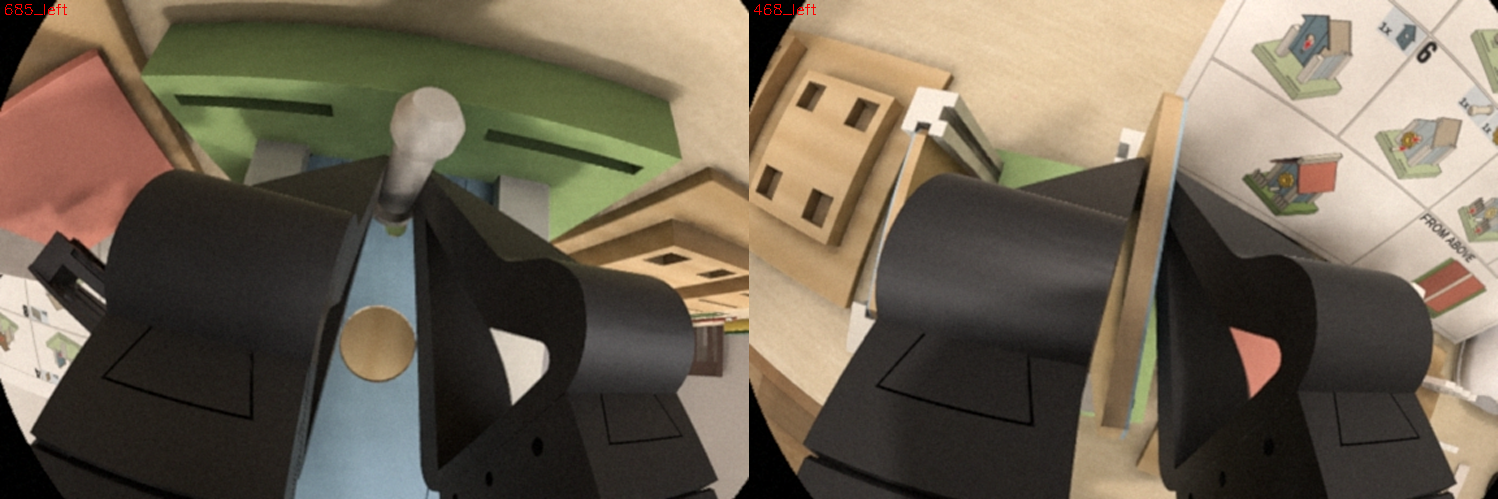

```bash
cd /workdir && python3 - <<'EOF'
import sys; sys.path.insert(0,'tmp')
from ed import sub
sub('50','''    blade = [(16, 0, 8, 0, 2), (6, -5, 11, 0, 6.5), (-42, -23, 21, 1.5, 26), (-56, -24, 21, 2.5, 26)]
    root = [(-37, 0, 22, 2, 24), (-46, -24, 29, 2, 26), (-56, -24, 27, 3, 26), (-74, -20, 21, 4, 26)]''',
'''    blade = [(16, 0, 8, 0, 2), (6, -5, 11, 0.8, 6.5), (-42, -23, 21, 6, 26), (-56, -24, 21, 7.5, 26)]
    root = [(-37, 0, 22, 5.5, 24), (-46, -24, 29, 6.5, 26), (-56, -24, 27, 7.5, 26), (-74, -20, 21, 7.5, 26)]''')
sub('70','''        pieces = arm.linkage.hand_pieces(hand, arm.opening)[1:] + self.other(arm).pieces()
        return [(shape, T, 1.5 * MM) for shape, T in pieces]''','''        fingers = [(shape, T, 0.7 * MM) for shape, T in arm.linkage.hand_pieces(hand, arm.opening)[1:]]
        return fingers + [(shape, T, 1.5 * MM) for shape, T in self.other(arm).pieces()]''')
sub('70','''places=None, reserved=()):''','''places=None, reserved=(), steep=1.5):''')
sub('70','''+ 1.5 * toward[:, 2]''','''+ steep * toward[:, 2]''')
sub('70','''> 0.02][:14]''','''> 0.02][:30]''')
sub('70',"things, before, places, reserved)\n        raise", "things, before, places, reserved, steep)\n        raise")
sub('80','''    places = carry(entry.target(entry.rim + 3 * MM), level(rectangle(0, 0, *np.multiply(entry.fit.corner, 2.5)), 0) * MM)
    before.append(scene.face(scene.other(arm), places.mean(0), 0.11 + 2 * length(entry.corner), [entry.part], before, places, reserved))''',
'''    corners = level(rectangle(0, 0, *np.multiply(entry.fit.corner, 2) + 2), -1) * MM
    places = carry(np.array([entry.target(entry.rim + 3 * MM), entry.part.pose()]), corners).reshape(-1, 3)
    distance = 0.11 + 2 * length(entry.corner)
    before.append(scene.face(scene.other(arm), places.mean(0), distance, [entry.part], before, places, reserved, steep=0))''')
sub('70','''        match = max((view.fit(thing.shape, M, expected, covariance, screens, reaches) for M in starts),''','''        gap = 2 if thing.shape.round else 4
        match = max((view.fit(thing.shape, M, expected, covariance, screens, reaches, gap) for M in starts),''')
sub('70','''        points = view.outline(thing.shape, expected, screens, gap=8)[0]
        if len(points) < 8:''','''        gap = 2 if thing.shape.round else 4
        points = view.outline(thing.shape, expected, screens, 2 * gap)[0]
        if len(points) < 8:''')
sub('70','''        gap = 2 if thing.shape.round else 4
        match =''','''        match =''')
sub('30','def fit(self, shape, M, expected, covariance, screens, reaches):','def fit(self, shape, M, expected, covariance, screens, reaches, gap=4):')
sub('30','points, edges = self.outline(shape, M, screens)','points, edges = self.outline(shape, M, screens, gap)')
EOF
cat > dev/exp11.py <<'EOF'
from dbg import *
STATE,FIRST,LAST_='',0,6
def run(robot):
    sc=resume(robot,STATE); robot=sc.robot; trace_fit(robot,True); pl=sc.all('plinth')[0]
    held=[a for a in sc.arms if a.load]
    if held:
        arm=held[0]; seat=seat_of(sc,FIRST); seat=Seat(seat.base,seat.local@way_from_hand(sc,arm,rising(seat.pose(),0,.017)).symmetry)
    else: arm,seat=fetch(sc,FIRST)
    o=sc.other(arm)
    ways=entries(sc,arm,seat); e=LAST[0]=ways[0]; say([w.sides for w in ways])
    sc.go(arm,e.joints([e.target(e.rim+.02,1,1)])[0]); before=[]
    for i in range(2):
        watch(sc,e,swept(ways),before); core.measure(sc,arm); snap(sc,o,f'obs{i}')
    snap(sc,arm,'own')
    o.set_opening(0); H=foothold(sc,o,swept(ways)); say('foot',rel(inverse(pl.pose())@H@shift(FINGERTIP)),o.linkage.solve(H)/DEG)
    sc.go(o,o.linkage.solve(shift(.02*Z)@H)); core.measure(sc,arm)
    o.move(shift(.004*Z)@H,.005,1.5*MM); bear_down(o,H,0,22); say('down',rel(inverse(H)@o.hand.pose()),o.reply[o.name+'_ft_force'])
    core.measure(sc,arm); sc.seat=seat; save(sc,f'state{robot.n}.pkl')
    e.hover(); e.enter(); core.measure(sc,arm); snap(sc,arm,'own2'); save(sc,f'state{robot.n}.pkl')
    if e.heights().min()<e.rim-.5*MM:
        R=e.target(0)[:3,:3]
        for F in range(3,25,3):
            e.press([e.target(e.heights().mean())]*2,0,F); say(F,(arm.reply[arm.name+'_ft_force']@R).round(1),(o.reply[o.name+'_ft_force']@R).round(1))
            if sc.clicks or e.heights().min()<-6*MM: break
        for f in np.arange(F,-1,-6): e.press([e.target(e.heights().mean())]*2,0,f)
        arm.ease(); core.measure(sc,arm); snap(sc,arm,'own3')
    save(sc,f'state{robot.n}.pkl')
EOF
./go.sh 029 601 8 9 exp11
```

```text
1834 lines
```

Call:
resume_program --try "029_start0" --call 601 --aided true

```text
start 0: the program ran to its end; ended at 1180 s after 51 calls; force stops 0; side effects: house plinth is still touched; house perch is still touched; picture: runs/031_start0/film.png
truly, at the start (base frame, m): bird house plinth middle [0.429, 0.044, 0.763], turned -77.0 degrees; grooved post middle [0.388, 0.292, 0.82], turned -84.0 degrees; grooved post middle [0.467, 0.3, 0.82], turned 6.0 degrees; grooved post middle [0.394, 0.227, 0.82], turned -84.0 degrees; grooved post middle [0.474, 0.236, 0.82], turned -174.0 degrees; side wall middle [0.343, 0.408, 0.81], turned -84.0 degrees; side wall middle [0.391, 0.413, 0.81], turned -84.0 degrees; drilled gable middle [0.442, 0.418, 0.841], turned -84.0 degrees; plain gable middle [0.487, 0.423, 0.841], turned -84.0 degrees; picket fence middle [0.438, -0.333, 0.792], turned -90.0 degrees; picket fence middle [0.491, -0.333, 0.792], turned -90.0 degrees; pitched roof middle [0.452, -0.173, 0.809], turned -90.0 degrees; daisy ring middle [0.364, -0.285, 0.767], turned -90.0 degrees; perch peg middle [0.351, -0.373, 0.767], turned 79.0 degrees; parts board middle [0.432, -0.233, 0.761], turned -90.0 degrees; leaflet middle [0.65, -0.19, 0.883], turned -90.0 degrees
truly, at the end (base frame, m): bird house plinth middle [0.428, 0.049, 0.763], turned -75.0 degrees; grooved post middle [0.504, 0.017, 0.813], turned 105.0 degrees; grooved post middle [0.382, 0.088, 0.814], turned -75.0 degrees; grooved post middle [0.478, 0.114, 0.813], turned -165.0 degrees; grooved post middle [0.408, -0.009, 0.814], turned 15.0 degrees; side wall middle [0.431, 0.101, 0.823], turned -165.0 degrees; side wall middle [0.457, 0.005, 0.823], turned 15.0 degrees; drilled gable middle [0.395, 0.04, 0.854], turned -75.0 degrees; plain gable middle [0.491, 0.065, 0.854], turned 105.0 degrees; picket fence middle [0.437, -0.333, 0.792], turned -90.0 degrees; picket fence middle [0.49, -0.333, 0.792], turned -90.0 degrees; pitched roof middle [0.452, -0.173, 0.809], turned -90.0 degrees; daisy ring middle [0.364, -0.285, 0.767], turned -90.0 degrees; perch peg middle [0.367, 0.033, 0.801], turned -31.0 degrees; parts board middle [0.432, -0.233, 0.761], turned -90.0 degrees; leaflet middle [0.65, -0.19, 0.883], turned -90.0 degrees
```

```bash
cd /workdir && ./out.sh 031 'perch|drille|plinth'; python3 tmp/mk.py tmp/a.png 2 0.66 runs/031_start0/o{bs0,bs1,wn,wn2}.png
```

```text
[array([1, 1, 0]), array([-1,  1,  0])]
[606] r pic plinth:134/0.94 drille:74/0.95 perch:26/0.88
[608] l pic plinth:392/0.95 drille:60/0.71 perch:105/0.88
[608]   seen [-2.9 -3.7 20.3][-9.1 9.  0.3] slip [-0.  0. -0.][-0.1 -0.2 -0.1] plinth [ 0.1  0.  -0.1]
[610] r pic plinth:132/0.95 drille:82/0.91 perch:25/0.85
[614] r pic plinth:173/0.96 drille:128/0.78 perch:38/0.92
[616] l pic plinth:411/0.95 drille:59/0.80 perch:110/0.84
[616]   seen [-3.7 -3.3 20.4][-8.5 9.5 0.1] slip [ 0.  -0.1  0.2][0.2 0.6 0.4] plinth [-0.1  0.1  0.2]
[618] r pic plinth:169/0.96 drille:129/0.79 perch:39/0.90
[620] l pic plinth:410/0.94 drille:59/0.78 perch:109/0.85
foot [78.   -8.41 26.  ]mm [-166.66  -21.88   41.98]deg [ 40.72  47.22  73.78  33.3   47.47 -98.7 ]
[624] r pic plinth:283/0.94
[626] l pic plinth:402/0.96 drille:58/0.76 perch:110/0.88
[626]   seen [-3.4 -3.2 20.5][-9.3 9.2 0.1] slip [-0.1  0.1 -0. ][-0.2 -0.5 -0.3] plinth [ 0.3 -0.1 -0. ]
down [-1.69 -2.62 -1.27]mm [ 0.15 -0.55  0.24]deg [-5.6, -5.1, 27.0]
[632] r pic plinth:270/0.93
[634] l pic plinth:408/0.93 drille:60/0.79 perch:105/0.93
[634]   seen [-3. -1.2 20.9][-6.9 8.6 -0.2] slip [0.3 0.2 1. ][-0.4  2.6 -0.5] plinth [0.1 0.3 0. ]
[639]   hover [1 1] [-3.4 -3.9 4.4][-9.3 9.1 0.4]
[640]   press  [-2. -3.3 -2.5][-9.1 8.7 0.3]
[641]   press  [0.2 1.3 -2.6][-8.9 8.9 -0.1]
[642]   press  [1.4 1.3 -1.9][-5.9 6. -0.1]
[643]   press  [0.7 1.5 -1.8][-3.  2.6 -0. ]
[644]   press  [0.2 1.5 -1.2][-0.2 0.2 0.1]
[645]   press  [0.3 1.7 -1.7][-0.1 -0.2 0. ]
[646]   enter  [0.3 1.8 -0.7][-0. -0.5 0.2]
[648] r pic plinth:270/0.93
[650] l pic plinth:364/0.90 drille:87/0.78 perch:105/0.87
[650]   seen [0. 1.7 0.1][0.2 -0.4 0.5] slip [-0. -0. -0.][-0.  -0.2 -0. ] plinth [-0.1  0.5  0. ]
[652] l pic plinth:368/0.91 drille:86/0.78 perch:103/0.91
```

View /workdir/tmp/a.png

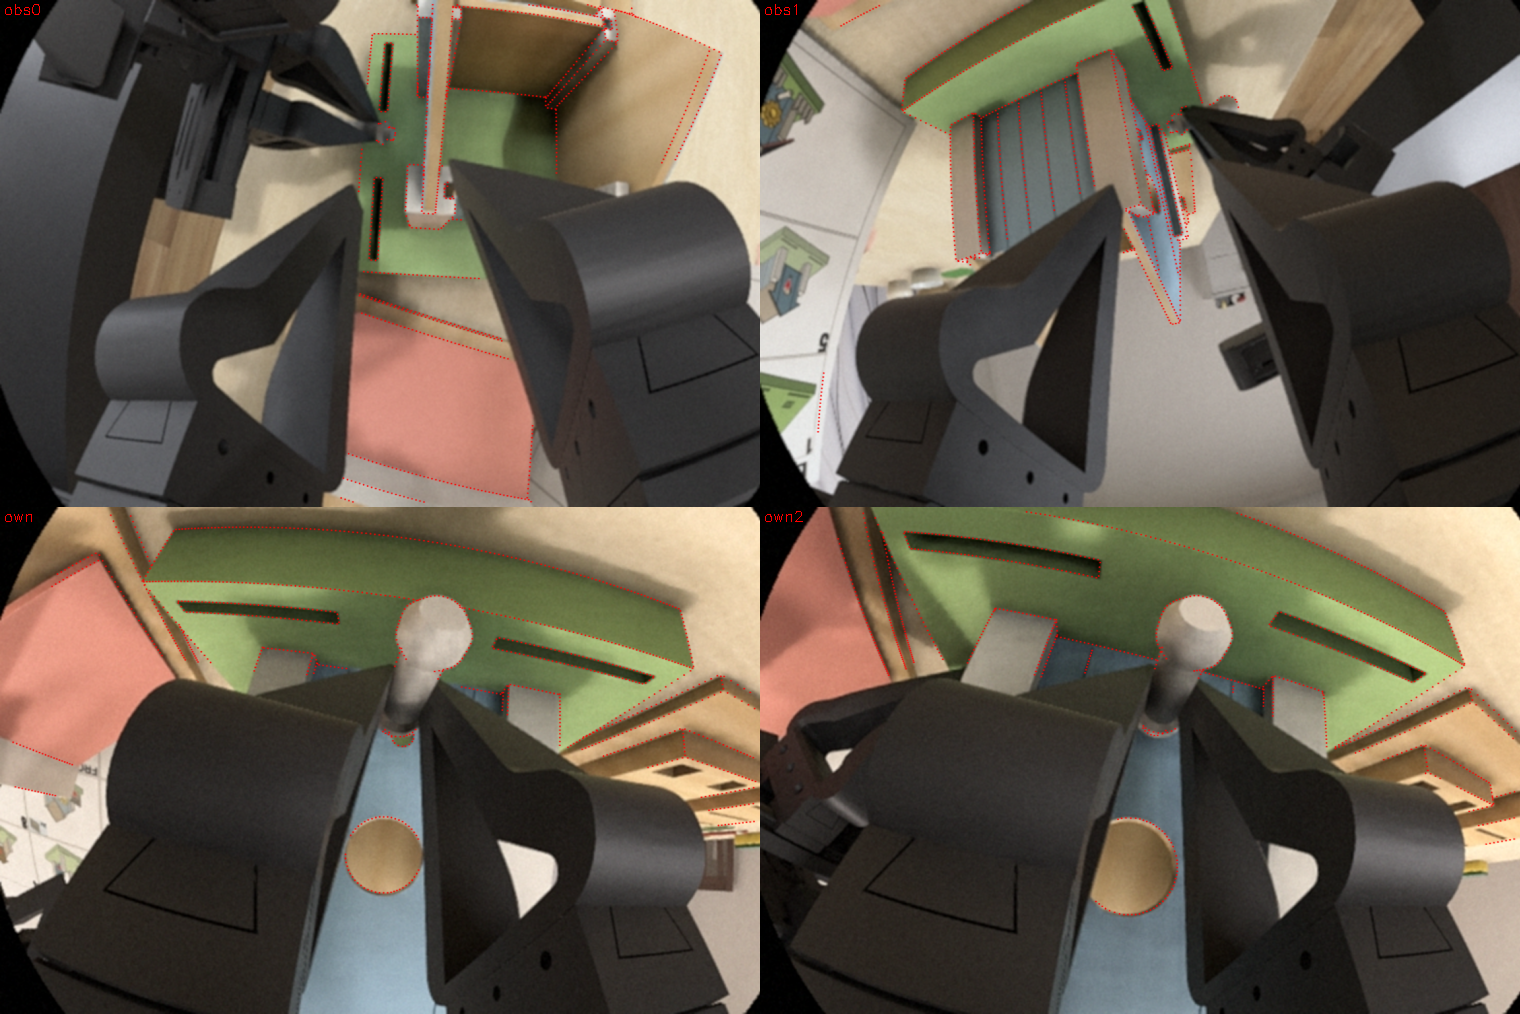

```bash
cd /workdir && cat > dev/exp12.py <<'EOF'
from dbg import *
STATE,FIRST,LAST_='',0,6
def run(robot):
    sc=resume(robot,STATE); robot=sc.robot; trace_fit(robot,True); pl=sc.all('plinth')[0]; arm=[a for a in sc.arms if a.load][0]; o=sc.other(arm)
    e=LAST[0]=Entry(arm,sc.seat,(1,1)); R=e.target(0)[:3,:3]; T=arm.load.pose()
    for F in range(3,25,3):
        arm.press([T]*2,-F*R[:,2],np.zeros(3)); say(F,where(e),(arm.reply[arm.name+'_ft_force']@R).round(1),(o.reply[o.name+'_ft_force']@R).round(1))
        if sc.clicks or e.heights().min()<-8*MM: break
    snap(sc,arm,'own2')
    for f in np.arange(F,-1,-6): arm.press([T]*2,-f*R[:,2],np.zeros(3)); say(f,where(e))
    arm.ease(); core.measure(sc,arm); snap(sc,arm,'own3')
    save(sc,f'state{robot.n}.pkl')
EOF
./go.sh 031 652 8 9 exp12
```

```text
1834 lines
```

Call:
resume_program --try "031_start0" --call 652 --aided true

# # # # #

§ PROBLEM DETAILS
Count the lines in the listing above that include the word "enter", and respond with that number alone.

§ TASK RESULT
2